The Venetians did not move in unopposed, however, and it took them some
time before they were able to crush the armed resistance they encountered in
various parts of the country. They first occupied major towns, from which they
mounted military expeditions into the surrounding territory. At the end of
1443, their navy invaded littoral Poljica, and the following January the
neighbouring town of Omiš, one of the last remaining free strongholds,
surrendered to their forces. This placed Poljica in an impossible position,
and, after much heart-searching, the Poljica's leaders decided they had no
option but to agree to accept Venetian suzerainty in exchange for a recognition
of their ancient privileges. A deal to this effect was struck in Split on 29
January 1444, and was officially approved, with minor alterations, by the doge
on March 3rd. It is generally believed that the oldest surviving manuscript of the
Statute of Poljica was prepared specifically for the purpose of these
negotiations, although this cannot be established with certainty.[21]
The relations with Venice, initially, were extremely uneasy with the
Poljicans jealously guarding their internal autonomy, and looking for possible
alternatives to the Venetian connection. However, with the Turkish menace
drawing ever nearer, the Poljicans found themselves increasingly relying on
Venice, both for arms supplies and such protection as the Venetian diplomacy
was able to afford them. A major Turkish detachment crossed the river Cetina
into Poljica for the first time in 1500, taking one hundred and fifty people
prisoner. From then on incursions and acme clashes were a daily occurrence.

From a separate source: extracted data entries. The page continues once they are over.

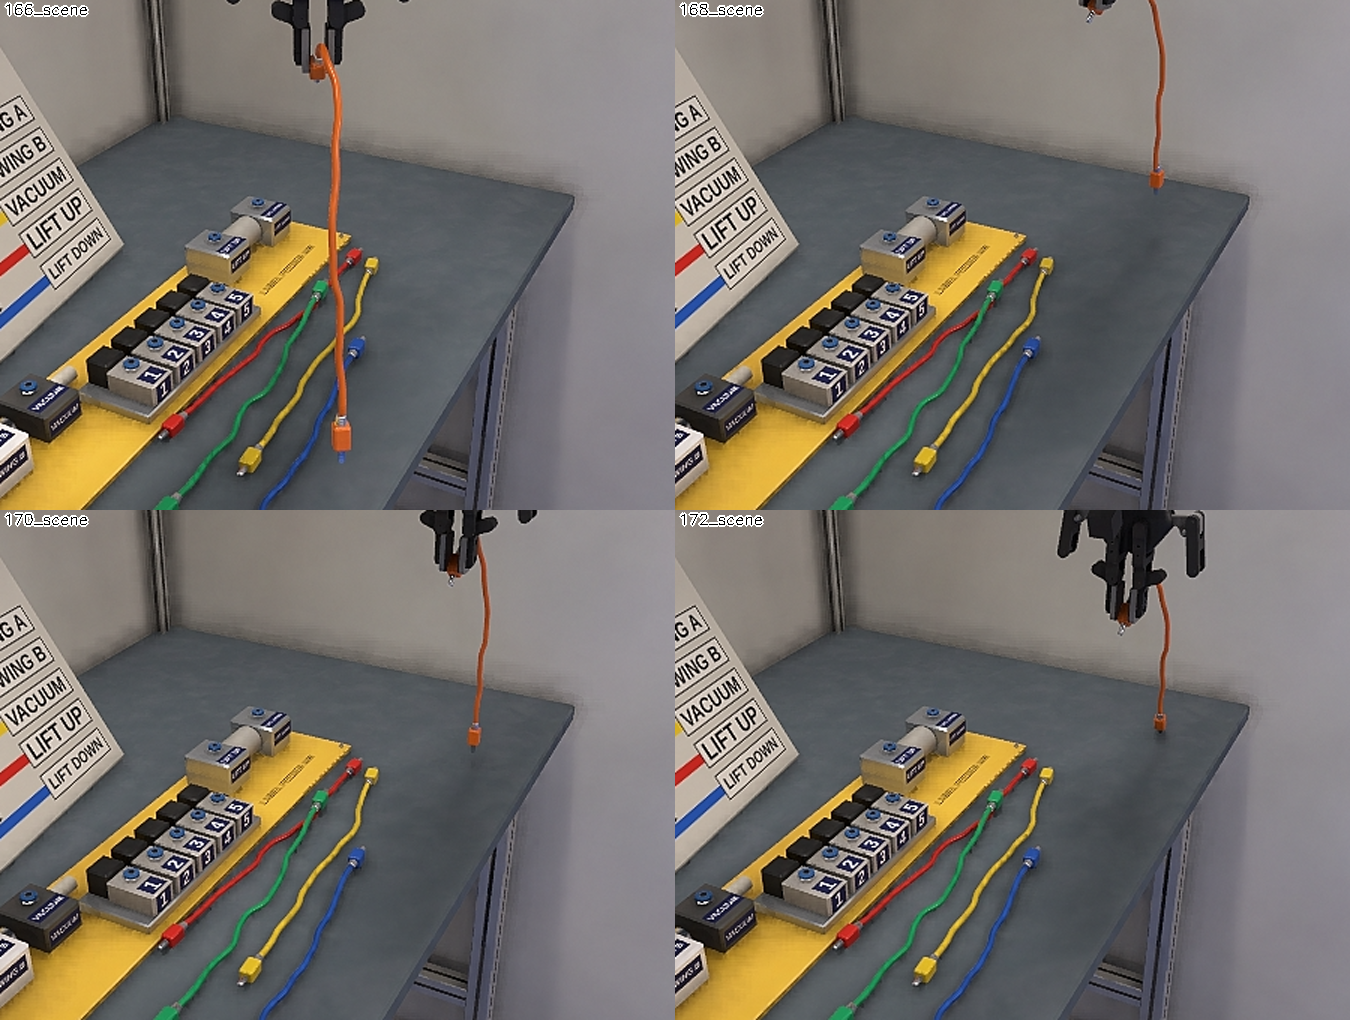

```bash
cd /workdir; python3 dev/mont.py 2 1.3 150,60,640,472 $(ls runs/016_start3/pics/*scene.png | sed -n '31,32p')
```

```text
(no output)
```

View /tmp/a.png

Often Poljicans were forced to fight beyond their borders, chiefly but not
exclusively in surrounding Dalmatian and Bosnian districts, as part of the
Venetian troupe to which they were obliged by treaty to contribute five hundred
men.
UNDER TURKISH SUZERAINTY
However, as the military situation deteriorated, it soon became obvious
that Venice was unable to offer any effective protection and the Poljicans came
reluctantly to the conclusion that the only way to save their country from
total destruction and secure some semblance of peace was to place themselves
formally under Turkish suzerainty. It was a traumatic change of policy, which,
as it turned out, did not produce the results they had hoped for. Very little
is known about the actual negotiations they conducted with Turkish
representatives, or the contents of the final treaty. However, from a report
submitted to the Venetian Senate by the prince of Split in February 1514, it
transpires that by that time the Poljicans had already agreed terms with the
Turks, involving, among other unspecified, conditions, a payment of an annual
tribute. In return the Turkish Sultan apparently gave orders to his military
commanders in the area to treat with civility his newly acquired subjects.[22]
The agreement never worked, and for the next two hundred odd years
Poljica led a precarious existence, often fighting at the edge of extinction.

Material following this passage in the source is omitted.